Las personas se apresuran antes que llegue el Huracán Florence
MUNDO.- Tablones de madera en las ventanas y sacos de arena al pie de las puertas frente a un mar de petróleo: los habitantes de Wrightsville Beach, balneario de Carolina del Norte, se preparan para la llegada del huracán Florence en relativa calma que oculta algo de su ansiedad.
"Estamos cerrados, lo siento, tenga cuidado": a diferencia de otros negocios cercanos, el restaurante mexicano Tower Seven no ha recibido a los clientes el martes detrás de su escaparate con barricadas.
Pero Jim Wenning, un habitual en la escena, aún vino, para ayudar al jefe a tratar de "limitar el daño".
"No hemos tenido una tormenta de esta magnitud aquí desde la década de 1950, podría ser caótico en la esquina durante una semana", preocupa al trabajador de la construcción, un taladro en la mano.
Vive un poco más allá, tierra adentro, y aún no sabe si va a evacuar: "Decidiré en el último minuto. Si los vientos siguen siendo más de 200 km / h, me iré porque mi la casa no fue diseñada para resistir más ".

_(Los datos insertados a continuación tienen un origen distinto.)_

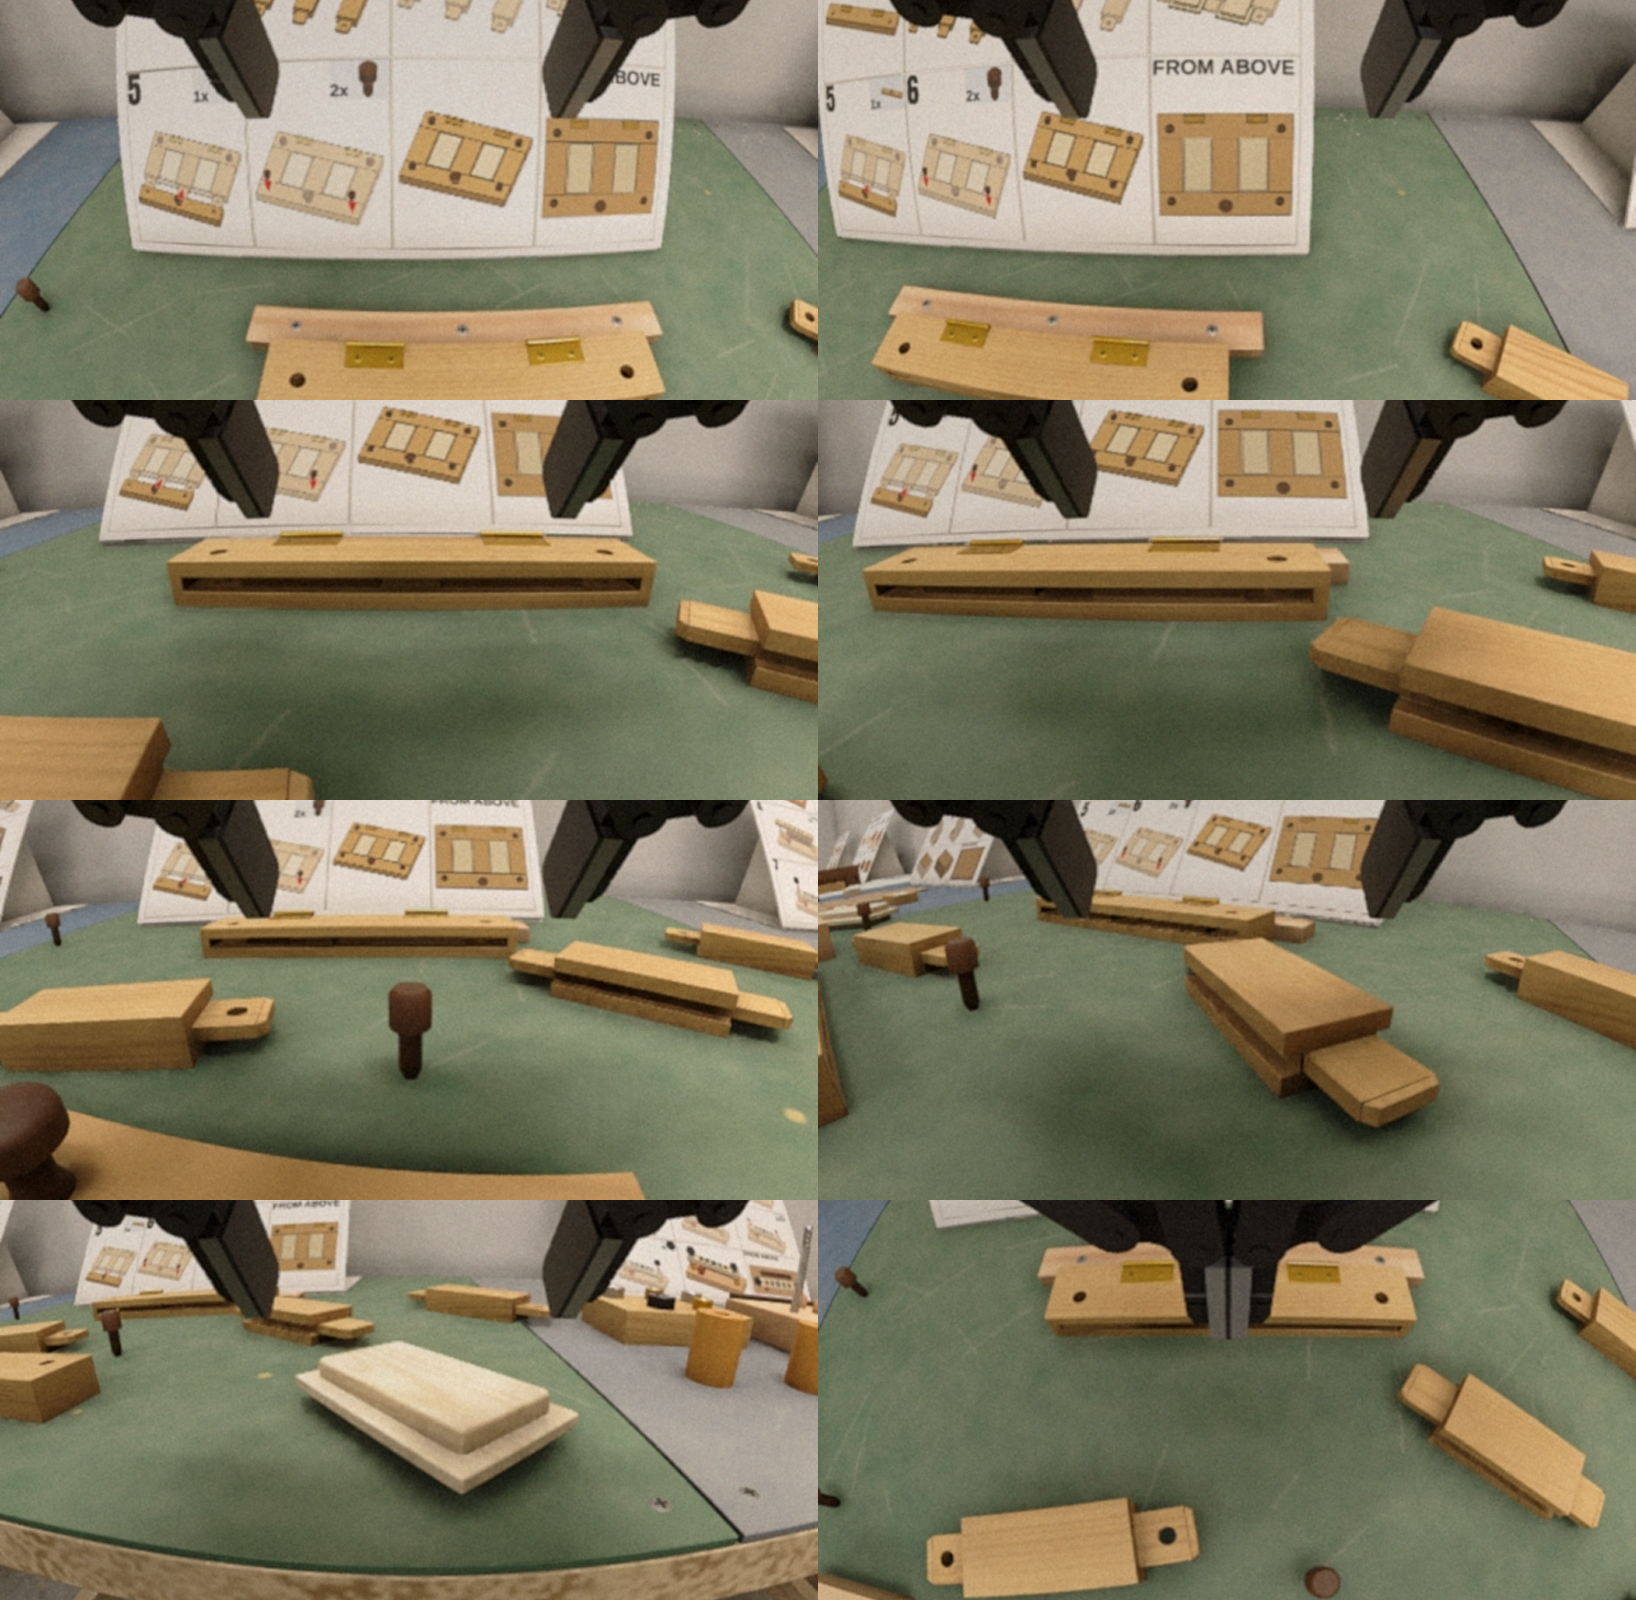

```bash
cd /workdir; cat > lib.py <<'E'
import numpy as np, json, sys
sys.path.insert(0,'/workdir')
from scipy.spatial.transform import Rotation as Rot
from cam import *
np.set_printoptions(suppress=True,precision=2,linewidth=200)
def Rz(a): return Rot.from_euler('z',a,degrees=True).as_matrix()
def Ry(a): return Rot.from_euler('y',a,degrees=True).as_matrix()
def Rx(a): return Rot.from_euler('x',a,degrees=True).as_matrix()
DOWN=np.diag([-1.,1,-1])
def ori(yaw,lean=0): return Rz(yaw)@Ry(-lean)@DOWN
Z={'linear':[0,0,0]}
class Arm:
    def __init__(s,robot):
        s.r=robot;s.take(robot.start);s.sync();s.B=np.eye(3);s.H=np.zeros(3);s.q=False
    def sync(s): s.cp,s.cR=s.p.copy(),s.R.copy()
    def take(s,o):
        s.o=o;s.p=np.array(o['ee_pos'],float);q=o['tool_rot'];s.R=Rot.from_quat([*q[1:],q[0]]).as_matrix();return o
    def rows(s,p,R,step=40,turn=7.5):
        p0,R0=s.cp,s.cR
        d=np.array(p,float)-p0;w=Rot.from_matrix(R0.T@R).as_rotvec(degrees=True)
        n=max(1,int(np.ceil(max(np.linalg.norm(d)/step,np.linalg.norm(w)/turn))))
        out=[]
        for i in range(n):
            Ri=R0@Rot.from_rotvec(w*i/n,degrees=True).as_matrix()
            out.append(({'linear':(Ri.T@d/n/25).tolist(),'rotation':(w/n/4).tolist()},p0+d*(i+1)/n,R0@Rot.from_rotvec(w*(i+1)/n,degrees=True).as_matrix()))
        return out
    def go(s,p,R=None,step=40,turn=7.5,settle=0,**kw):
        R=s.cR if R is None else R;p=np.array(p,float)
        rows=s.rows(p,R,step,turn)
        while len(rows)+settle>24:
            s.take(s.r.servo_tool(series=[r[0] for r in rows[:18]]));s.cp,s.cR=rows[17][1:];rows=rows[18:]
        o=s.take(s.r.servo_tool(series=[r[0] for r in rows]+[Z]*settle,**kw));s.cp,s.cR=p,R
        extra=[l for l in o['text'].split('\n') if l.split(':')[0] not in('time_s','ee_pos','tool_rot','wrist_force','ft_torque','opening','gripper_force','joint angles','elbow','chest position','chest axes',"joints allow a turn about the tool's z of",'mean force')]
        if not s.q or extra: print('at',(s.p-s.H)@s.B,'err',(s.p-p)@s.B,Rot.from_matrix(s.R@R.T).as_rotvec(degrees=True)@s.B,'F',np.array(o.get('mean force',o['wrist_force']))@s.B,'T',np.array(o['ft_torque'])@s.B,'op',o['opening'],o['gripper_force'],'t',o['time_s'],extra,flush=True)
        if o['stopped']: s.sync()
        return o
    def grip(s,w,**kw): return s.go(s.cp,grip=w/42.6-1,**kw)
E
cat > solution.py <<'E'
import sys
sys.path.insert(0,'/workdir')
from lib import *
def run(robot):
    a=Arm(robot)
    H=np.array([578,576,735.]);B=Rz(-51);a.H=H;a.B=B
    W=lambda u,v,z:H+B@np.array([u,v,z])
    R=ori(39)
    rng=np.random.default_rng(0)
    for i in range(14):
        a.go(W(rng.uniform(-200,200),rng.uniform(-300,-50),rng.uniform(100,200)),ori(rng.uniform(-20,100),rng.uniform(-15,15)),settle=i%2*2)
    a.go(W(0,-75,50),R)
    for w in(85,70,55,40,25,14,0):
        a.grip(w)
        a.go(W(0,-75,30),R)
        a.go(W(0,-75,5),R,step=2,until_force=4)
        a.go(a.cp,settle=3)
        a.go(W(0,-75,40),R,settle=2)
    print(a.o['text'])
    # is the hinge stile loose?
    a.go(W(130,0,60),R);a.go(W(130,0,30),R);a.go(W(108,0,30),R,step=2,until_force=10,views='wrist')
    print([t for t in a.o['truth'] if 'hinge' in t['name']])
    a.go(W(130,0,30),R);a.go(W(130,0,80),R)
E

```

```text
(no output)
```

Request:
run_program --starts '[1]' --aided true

- "Me gusta el ambiente" -
Mientras que los cielos de Carolina del Norte seguían vacilando entre fuertes lluvias y tormentas eléctricas el martes, una cierta cantidad de candor de verano envolvió a Wrightsville Beach, conocido como el telón de fondo de la serie de televisión "Dawson" en la década de 2000.
Y Kevin Goricki, consigna AFP, viajó a visitar a su familia desde el norte de este estado, tiene la intención de disfrutar de la playa con su familia.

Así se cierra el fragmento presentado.